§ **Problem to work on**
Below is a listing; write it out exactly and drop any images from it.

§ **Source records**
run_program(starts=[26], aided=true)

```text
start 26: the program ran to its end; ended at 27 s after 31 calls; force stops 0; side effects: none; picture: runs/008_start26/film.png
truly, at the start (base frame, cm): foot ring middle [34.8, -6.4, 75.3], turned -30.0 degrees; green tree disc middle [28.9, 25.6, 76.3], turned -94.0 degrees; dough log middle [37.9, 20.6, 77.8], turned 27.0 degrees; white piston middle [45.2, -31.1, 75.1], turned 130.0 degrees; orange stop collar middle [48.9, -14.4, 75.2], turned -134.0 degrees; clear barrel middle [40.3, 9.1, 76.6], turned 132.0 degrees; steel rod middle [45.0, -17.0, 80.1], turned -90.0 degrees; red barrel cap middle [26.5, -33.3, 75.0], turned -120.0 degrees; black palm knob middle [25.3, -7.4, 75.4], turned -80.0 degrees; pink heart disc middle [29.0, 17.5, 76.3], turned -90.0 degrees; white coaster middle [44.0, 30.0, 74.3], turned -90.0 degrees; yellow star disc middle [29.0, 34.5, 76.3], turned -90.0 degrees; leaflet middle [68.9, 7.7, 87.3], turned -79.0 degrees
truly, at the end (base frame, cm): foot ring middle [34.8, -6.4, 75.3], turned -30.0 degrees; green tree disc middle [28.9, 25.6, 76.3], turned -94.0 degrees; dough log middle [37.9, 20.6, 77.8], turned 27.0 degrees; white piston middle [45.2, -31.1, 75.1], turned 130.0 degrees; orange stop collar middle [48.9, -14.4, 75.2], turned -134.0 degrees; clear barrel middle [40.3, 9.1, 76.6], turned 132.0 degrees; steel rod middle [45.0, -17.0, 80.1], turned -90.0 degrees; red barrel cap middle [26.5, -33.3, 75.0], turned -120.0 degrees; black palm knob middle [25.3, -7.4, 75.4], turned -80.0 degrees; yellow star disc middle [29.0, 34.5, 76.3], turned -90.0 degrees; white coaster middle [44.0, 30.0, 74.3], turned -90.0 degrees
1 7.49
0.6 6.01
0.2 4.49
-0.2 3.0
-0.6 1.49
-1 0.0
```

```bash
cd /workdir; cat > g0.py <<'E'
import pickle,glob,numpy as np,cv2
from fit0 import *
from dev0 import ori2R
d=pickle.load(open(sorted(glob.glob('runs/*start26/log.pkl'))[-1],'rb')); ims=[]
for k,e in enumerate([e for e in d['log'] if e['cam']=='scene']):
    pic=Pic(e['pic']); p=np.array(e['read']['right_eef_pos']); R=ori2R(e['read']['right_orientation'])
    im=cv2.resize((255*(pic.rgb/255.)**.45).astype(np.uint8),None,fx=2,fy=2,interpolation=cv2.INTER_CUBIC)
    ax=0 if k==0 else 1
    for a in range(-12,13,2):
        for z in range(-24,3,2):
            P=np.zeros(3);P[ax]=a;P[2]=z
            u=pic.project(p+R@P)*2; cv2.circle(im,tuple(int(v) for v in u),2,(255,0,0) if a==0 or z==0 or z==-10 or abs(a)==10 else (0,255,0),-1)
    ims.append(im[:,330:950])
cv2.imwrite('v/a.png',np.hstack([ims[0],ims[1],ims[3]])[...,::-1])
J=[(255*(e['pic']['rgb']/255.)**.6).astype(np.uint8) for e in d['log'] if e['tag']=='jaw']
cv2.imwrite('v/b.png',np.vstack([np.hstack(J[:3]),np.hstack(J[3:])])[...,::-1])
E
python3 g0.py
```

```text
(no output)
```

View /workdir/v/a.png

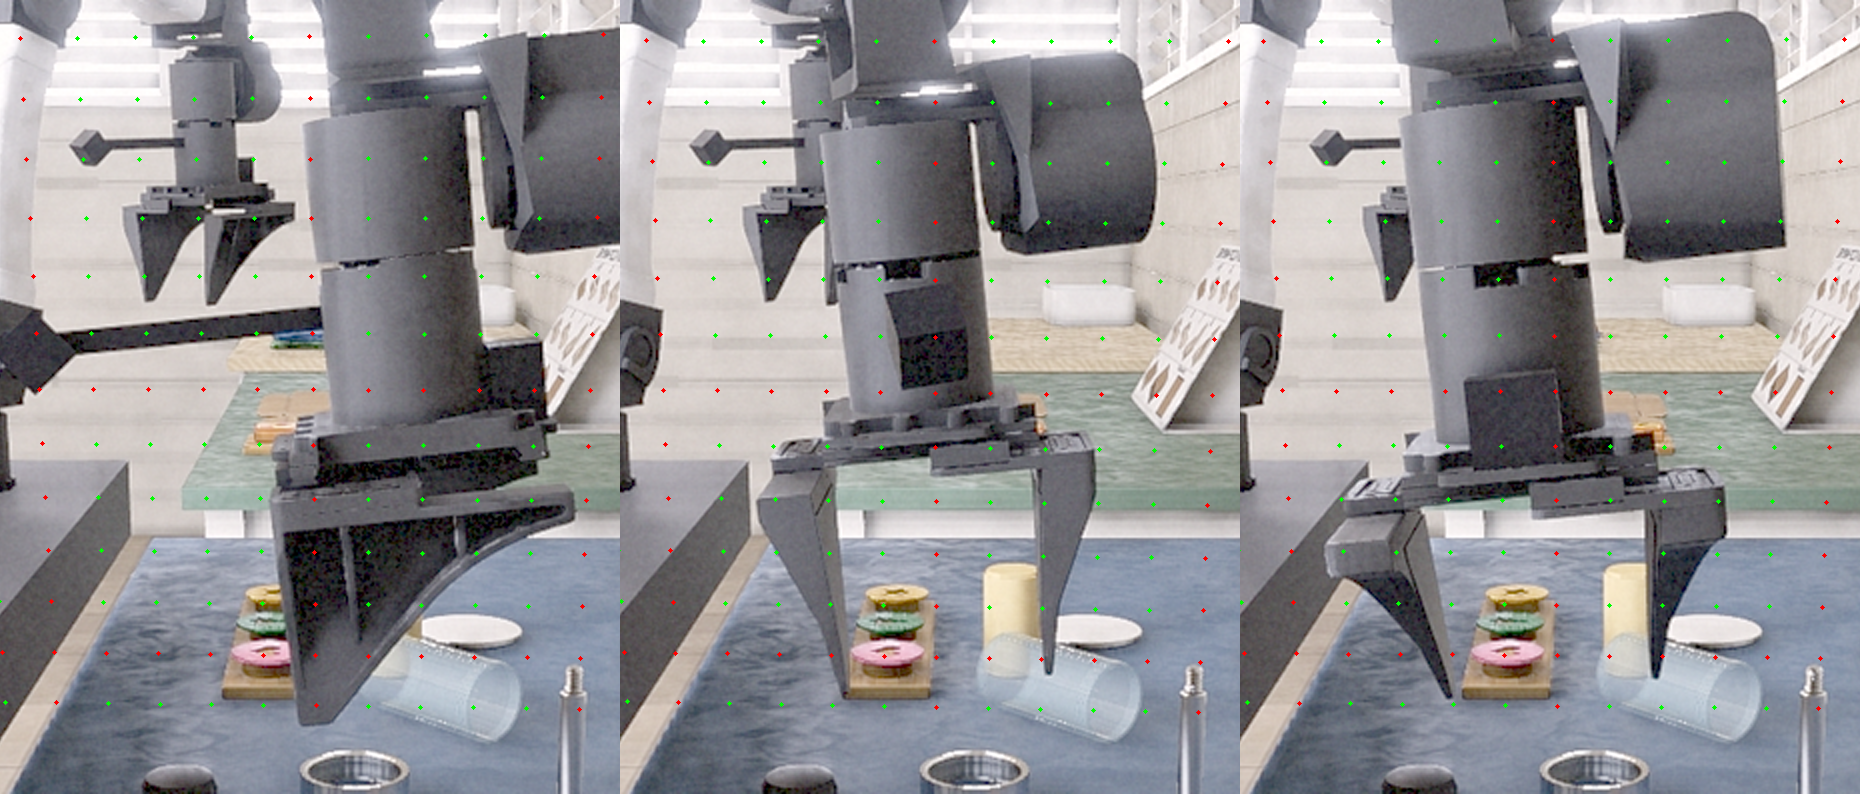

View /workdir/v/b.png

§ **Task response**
run_program(starts=[26], aided=true)

```text
start 26: the program ran to its end; ended at 27 s after 31 calls; force stops 0; side effects: none; picture: runs/008_start26/film.png
truly, at the start (base frame, cm): foot ring middle [34.8, -6.4, 75.3], turned -30.0 degrees; green tree disc middle [28.9, 25.6, 76.3], turned -94.0 degrees; dough log middle [37.9, 20.6, 77.8], turned 27.0 degrees; white piston middle [45.2, -31.1, 75.1], turned 130.0 degrees; orange stop collar middle [48.9, -14.4, 75.2], turned -134.0 degrees; clear barrel middle [40.3, 9.1, 76.6], turned 132.0 degrees; steel rod middle [45.0, -17.0, 80.1], turned -90.0 degrees; red barrel cap middle [26.5, -33.3, 75.0], turned -120.0 degrees; black palm knob middle [25.3, -7.4, 75.4], turned -80.0 degrees; pink heart disc middle [29.0, 17.5, 76.3], turned -90.0 degrees; white coaster middle [44.0, 30.0, 74.3], turned -90.0 degrees; yellow star disc middle [29.0, 34.5, 76.3], turned -90.0 degrees; leaflet middle [68.9, 7.7, 87.3], turned -79.0 degrees
truly, at the end (base frame, cm): foot ring middle [34.8, -6.4, 75.3], turned -30.0 degrees; green tree disc middle [28.9, 25.6, 76.3], turned -94.0 degrees; dough log middle [37.9, 20.6, 77.8], turned 27.0 degrees; white piston middle [45.2, -31.1, 75.1], turned 130.0 degrees; orange stop collar middle [48.9, -14.4, 75.2], turned -134.0 degrees; clear barrel middle [40.3, 9.1, 76.6], turned 132.0 degrees; steel rod middle [45.0, -17.0, 80.1], turned -90.0 degrees; red barrel cap middle [26.5, -33.3, 75.0], turned -120.0 degrees; black palm knob middle [25.3, -7.4, 75.4], turned -80.0 degrees; yellow star disc middle [29.0, 34.5, 76.3], turned -90.0 degrees; white coaster middle [44.0, 30.0, 74.3], turned -90.0 degrees
1 7.49
0.6 6.01
0.2 4.49
-0.2 3.0
-0.6 1.49
-1 0.0
```

```bash
cd /workdir; cat > g0.py <<'E'
import pickle,glob,numpy as np,cv2
from fit0 import *
from dev0 import ori2R
d=pickle.load(open(sorted(glob.glob('runs/*start26/log.pkl'))[-1],'rb')); ims=[]
for k,e in enumerate([e for e in d['log'] if e['cam']=='scene']):
    pic=Pic(e['pic']); p=np.array(e['read']['right_eef_pos']); R=ori2R(e['read']['right_orientation'])
    im=cv2.resize((255*(pic.rgb/255.)**.45).astype(np.uint8),None,fx=2,fy=2,interpolation=cv2.INTER_CUBIC)
    ax=0 if k==0 else 1
    for a in range(-12,13,2):
        for z in range(-24,3,2):
            P=np.zeros(3);P[ax]=a;P[2]=z
            u=pic.project(p+R@P)*2; cv2.circle(im,tuple(int(v) for v in u),2,(255,0,0) if a==0 or z==0 or z==-10 or abs(a)==10 else (0,255,0),-1)
    ims.append(im[:,330:950])
cv2.imwrite('v/a.png',np.hstack([ims[0],ims[1],ims[3]])[...,::-1])
J=[(255*(e['pic']['rgb']/255.)**.6).astype(np.uint8) for e in d['log'] if e['tag']=='jaw']
cv2.imwrite('v/b.png',np.vstack([np.hstack(J[:3]),np.hstack(J[3:])])[...,::-1])
E
python3 g0.py
```

```text
(no output)
```

View /workdir/v/a.png


View /workdir/v/b.png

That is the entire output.